(1.) THIS case was referred to this Bench by my brother Soni for a consideration of the point whether a revision petition is competent in the circumstances.
(2.) THE facts briefly are that on 9-3-1951, a Police party patrolling the area near the Indian border in Amritsar District took into possession a quantity of 'tilla' (gold lace) and four horses from a deserted place near a house. The Police party suspected that the gold lace had been collected at this place with the object of its. being smuggled out to Pakistan and the horses were intended for the persons who were to smuggle the gold lace to Pakistan. Nobody at the moment claimed the horses or the gold lace and they were kept by the Police as unclaimed property. On the 15th of march four persons, who are the petitioners before us, made five different applications to a magistrate at Amritsar claiming that the gold lace and the horses belonged to them and praying for the restoration of these things. The Magistrate called for a report from the Police and took evidence in support of the claim made by the petitioners. The Police were also allowed to produce witnesses. After considering the evidence produced by both parties the Magistrate came to the conclusion that the claim of the petitioners had not been substantiated. He, therefore, ordered that the horses and the gold lace should be forfeited to Government. The concluding portion of his order reads as follows : "therefore, the property in question is unclaimed and must be forfeited to the Government. Accordingly it is ordered that the four horses and the 'tilla' in question are forfeited and shall be auctioned in due course and the amount to be deposited in the Government Treasury. But the forfeited articles, i. e. the horses and 'tilla', are to remain as they are till the time for appeal against this order has expired. " no appeal was preferred against this order by the petitioners who were obviously the aggrieved parties, but a revision petition was presented directly to this Court, and the question at once arose whether in view of the wording of Section 524, Criminal P. C. , which provides for an appeal, a revision petition lies directly to this Court.

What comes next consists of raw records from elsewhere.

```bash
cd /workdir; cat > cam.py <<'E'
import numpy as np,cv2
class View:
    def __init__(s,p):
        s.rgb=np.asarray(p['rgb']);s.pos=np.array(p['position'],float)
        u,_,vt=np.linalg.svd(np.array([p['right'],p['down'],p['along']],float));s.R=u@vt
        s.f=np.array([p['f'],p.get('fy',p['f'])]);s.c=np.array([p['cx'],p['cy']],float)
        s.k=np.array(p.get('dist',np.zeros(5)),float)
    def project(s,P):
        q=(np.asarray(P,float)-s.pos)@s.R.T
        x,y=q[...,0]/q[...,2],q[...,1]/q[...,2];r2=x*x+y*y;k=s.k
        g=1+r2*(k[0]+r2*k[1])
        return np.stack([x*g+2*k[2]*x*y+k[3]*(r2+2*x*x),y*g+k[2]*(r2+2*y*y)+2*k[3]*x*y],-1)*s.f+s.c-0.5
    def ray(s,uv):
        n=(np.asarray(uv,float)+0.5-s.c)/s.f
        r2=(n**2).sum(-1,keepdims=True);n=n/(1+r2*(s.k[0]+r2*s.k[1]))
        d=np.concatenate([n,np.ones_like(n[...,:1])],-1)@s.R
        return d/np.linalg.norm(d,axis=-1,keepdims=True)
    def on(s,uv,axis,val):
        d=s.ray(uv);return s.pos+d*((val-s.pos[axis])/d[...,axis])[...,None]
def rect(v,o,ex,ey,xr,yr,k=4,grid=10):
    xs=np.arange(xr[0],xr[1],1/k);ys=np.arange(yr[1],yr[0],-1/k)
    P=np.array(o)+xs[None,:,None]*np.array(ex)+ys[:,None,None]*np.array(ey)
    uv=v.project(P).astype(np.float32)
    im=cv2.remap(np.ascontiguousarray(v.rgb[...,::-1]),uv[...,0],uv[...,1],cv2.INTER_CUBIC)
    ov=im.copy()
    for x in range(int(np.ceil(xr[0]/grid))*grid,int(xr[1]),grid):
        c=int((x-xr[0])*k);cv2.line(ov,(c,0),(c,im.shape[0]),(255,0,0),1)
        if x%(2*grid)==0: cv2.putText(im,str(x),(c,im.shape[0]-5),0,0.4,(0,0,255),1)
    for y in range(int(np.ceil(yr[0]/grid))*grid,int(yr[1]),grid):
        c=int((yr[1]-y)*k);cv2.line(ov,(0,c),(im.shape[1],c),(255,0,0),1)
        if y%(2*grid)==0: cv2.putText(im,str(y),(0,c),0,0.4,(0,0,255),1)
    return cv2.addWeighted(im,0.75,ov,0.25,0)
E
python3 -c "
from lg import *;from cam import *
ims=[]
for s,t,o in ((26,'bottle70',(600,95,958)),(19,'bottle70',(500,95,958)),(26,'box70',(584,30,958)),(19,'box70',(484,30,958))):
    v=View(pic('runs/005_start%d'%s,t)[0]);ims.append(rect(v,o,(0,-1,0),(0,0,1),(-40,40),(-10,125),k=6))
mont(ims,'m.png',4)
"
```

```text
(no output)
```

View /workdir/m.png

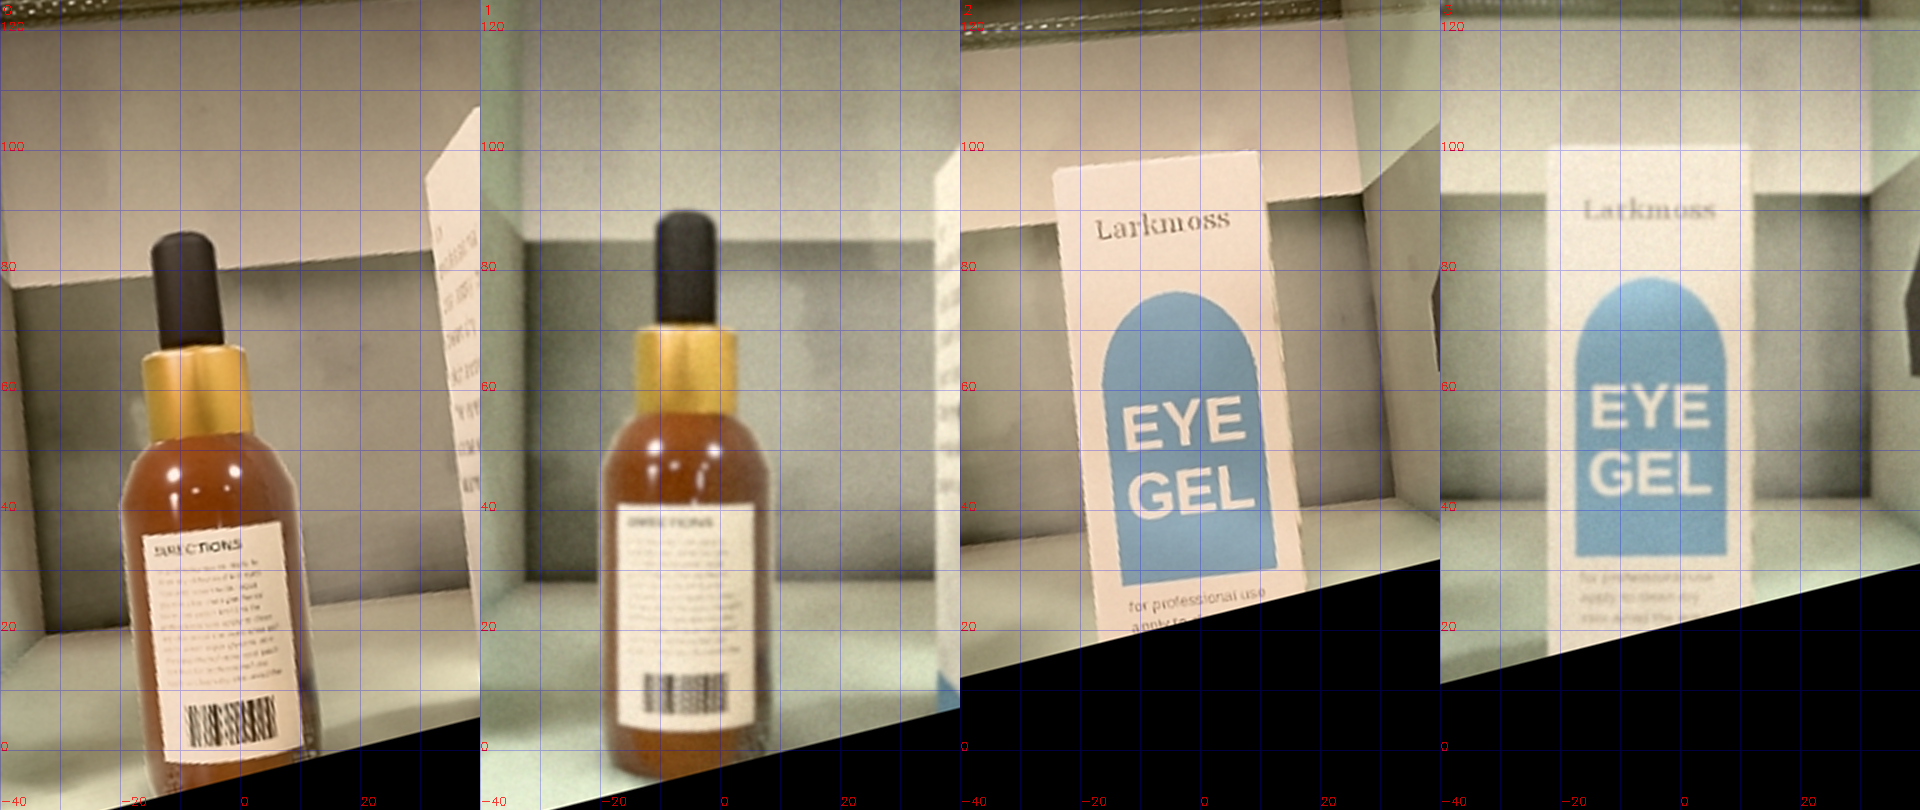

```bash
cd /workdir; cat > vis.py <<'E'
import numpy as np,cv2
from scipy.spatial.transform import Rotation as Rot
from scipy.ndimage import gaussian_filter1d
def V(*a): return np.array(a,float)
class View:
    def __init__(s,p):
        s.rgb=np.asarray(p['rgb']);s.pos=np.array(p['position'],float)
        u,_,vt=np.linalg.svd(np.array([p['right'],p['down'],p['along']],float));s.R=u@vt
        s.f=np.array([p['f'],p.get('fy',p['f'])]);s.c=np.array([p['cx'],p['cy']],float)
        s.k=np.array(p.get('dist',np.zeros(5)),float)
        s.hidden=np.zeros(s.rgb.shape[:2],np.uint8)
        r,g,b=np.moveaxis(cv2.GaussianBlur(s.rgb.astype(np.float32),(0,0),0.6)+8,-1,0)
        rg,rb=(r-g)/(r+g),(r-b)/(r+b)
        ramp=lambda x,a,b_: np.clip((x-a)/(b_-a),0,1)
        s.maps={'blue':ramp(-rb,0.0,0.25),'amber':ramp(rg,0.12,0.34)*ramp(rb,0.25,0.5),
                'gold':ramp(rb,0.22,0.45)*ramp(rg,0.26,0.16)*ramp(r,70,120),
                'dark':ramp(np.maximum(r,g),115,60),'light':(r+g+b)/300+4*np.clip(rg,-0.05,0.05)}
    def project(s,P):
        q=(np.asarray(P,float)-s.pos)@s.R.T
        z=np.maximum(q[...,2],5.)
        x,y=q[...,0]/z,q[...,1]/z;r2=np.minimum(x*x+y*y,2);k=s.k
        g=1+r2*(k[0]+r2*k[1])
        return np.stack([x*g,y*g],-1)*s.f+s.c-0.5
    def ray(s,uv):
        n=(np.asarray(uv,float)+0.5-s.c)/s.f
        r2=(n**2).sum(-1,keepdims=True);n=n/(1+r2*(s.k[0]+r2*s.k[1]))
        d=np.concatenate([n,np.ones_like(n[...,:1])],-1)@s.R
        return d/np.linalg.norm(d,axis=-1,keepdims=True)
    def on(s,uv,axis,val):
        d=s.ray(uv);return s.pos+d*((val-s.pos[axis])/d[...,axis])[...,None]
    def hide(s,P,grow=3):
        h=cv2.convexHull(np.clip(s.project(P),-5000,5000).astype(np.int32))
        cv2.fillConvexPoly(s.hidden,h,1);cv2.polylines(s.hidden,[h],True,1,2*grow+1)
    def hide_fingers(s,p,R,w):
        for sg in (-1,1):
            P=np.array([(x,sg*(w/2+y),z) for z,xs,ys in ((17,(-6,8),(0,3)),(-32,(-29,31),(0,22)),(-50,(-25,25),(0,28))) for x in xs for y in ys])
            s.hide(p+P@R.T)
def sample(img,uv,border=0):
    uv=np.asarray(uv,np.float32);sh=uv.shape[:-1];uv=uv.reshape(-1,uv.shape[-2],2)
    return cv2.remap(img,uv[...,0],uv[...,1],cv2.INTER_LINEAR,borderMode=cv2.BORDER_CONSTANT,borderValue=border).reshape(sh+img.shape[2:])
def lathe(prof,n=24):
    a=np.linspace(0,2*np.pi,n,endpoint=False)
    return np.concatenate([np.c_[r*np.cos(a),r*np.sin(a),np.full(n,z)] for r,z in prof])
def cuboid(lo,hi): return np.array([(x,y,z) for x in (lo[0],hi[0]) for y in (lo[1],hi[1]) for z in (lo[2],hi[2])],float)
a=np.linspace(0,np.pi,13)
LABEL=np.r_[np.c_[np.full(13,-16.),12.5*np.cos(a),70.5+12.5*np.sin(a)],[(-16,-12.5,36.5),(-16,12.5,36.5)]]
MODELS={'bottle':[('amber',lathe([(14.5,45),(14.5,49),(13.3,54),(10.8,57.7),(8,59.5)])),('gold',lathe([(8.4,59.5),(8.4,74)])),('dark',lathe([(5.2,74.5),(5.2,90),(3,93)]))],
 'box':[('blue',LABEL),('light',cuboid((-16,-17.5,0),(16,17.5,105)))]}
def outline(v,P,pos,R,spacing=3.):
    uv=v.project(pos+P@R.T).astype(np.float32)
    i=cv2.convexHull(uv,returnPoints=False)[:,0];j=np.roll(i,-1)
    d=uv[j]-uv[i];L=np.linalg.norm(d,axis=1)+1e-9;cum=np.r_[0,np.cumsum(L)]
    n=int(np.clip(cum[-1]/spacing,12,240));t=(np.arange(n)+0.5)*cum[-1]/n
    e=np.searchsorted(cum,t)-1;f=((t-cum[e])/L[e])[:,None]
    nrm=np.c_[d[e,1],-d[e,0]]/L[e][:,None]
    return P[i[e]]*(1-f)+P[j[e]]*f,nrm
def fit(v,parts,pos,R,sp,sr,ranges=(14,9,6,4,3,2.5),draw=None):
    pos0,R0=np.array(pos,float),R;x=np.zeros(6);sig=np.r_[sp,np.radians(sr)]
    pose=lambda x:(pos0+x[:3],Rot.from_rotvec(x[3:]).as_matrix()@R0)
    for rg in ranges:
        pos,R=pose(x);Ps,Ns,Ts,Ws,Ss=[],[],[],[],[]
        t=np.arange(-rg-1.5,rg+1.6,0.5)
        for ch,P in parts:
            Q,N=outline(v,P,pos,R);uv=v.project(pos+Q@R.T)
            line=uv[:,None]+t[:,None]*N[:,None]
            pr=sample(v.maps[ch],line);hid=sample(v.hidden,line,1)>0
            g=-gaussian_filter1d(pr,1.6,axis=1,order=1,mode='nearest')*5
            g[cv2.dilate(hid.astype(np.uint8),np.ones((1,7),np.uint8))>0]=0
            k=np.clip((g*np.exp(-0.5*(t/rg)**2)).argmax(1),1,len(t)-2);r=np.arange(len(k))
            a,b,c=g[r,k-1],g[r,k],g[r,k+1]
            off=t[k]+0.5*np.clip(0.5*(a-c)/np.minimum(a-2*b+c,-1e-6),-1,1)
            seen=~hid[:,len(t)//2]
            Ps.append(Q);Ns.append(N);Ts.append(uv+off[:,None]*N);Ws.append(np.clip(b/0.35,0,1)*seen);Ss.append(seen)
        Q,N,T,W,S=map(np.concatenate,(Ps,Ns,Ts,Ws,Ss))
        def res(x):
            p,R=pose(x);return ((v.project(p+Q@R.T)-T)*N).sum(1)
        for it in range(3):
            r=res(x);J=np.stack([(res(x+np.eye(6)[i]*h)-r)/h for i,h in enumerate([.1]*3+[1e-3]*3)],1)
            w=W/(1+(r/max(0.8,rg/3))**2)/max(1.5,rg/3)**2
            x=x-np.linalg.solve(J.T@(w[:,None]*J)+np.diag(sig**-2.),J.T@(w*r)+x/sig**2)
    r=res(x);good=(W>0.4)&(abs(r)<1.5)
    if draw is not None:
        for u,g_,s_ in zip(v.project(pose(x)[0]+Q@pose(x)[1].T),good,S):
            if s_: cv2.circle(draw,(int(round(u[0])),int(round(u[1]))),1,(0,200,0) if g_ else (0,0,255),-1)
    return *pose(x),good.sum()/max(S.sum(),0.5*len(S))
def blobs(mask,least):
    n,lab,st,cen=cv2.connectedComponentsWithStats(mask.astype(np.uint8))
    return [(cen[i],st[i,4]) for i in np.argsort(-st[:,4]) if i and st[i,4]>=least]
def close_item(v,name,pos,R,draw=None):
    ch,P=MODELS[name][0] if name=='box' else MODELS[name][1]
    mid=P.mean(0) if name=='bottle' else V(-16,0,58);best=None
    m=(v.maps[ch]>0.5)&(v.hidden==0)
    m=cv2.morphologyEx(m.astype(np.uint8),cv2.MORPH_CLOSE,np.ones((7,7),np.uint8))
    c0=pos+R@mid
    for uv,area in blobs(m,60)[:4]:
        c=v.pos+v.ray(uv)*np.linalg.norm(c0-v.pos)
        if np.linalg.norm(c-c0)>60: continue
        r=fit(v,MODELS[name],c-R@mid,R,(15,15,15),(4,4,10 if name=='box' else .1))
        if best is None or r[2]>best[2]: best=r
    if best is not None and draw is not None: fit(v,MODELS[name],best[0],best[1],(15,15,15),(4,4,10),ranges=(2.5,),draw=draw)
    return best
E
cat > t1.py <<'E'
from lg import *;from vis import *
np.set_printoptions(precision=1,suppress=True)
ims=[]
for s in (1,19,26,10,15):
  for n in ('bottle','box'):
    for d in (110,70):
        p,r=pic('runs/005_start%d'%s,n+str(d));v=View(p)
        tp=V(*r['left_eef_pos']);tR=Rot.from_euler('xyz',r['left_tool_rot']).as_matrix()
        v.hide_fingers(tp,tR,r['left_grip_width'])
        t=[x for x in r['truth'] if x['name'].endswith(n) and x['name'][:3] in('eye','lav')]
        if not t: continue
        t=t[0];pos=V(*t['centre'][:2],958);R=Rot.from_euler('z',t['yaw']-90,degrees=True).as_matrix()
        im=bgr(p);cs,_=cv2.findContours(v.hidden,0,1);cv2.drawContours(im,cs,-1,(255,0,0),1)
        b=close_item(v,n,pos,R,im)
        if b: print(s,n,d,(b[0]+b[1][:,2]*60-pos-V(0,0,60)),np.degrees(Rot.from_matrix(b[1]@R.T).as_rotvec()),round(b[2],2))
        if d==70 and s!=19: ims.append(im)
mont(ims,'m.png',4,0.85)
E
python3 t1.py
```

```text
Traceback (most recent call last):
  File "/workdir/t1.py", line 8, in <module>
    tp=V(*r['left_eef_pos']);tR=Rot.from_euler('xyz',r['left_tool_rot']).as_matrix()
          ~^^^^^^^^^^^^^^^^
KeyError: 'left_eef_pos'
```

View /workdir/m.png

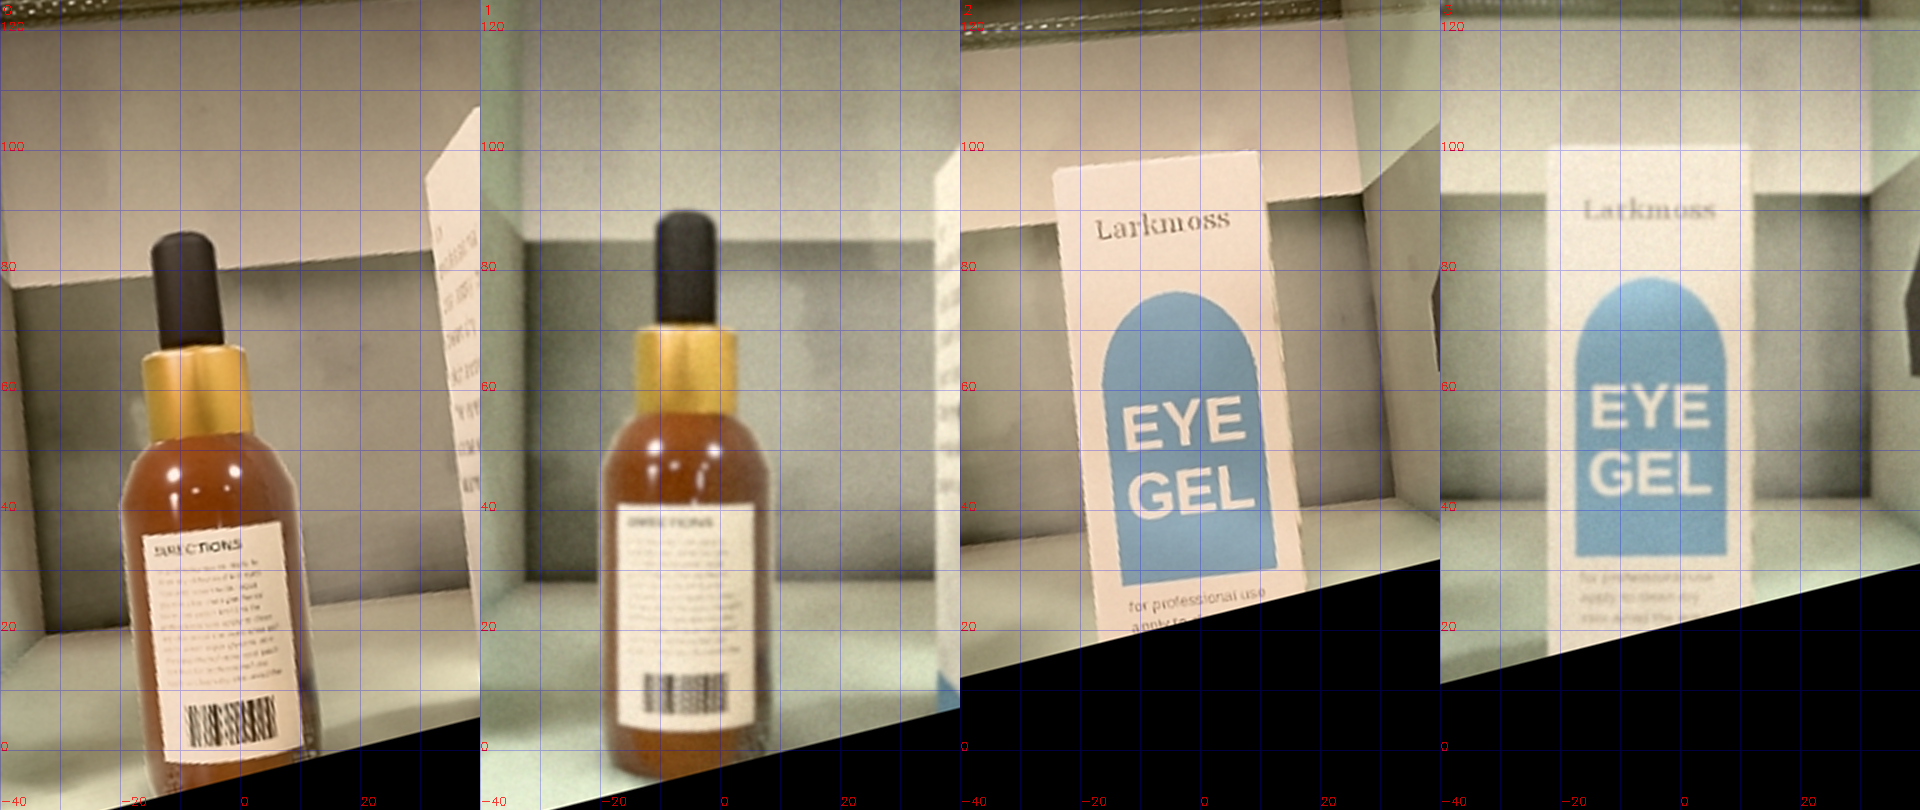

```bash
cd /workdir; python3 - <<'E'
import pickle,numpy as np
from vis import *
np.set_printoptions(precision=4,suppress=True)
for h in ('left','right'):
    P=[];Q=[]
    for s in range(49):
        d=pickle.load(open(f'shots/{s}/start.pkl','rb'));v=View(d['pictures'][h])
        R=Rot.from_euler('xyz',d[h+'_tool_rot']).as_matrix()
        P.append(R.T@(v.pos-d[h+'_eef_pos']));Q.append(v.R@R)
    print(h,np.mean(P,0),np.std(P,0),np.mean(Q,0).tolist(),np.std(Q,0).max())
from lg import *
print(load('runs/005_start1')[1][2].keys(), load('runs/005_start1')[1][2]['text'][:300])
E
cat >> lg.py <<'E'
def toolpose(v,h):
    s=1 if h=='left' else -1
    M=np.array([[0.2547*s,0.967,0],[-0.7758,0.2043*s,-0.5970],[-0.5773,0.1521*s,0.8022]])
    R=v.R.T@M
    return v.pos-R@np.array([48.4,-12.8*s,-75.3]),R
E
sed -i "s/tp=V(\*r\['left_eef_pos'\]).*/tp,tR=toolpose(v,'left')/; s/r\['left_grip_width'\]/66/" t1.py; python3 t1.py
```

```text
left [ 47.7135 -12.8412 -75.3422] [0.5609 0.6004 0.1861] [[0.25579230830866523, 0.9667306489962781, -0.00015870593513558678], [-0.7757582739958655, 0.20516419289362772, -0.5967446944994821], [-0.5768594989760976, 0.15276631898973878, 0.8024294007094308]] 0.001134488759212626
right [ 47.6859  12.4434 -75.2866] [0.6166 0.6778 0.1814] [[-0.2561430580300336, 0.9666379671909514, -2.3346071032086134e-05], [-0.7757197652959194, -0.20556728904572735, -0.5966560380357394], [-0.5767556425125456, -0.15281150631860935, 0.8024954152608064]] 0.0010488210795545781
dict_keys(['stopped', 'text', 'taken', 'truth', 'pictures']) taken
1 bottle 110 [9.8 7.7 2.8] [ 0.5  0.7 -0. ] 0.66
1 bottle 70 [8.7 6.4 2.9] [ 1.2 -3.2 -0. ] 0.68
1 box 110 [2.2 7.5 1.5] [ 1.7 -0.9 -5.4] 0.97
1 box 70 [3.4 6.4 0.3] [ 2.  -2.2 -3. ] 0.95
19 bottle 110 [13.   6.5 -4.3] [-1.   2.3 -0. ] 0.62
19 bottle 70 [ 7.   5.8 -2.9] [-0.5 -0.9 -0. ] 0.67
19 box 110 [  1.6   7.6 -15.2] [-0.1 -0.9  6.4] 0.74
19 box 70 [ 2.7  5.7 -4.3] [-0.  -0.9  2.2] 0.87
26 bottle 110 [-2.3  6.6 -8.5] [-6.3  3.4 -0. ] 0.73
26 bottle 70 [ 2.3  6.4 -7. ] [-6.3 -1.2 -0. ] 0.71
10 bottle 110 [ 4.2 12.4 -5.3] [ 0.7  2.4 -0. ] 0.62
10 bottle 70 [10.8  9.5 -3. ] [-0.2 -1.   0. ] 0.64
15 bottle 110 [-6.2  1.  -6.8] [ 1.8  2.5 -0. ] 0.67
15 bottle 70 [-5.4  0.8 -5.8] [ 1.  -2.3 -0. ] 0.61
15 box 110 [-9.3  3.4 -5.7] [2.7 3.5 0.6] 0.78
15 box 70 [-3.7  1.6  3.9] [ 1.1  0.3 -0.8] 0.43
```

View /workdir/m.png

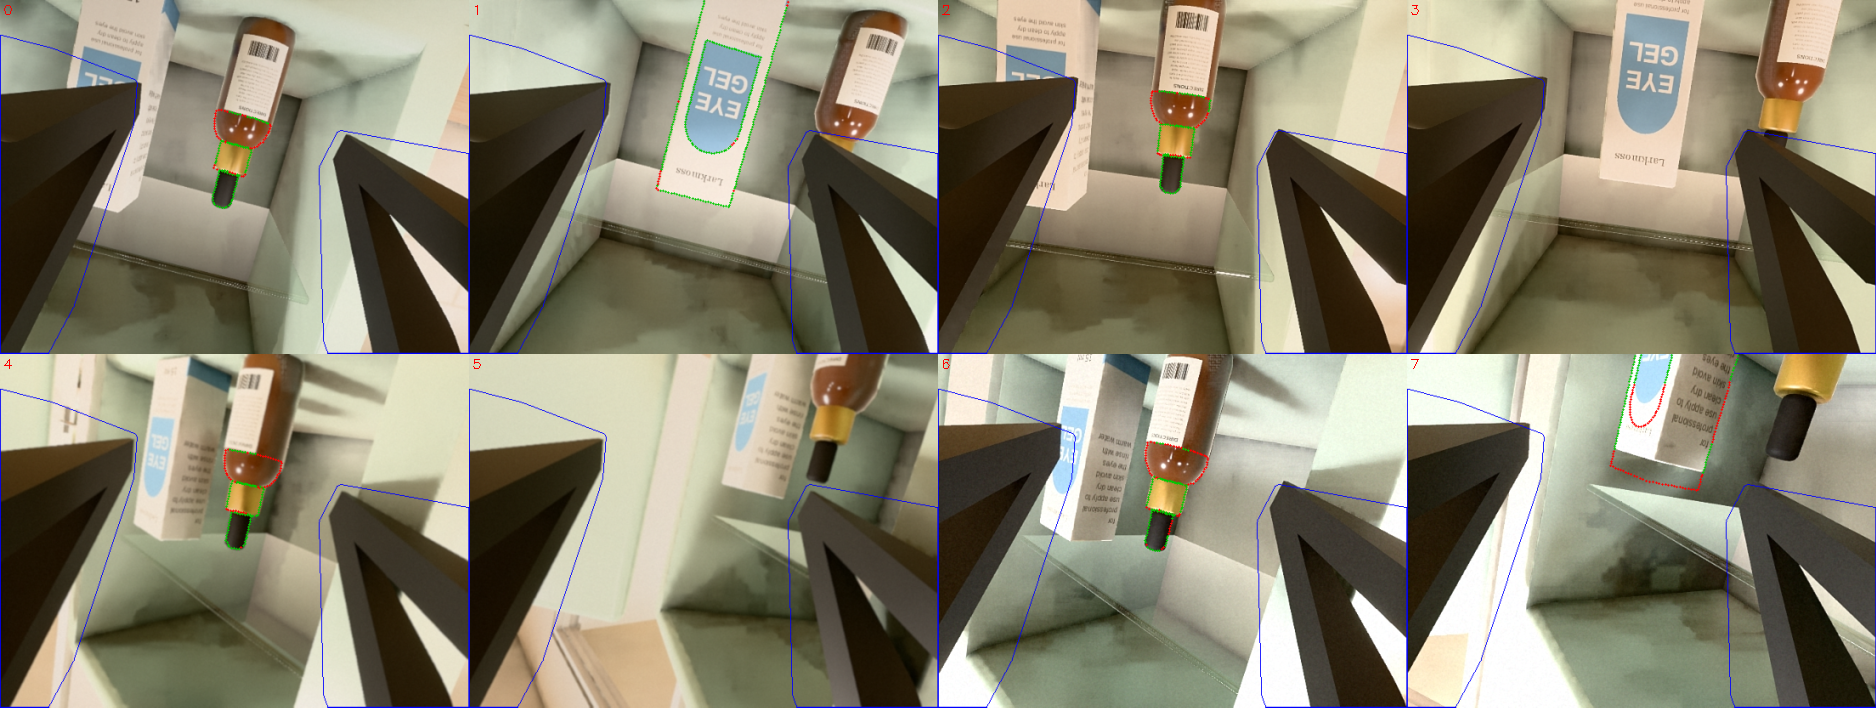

(3.) MR. Grover, who appeared on behalf of the petitioners, contended that the order of the trial magistrate was not an order under Section 524, Criminal P. C. , but an order under Section 523, and as orders under Section 523 were not appealable, the only way in which their correctness could be challenged was by way of revision. Another argument raised by him was that the magistrate had been guilty of a material irregularity of procedure and that, therefore, even though an appeal lay against the final order a revision petition was competent in order to set right the procedural irregularity.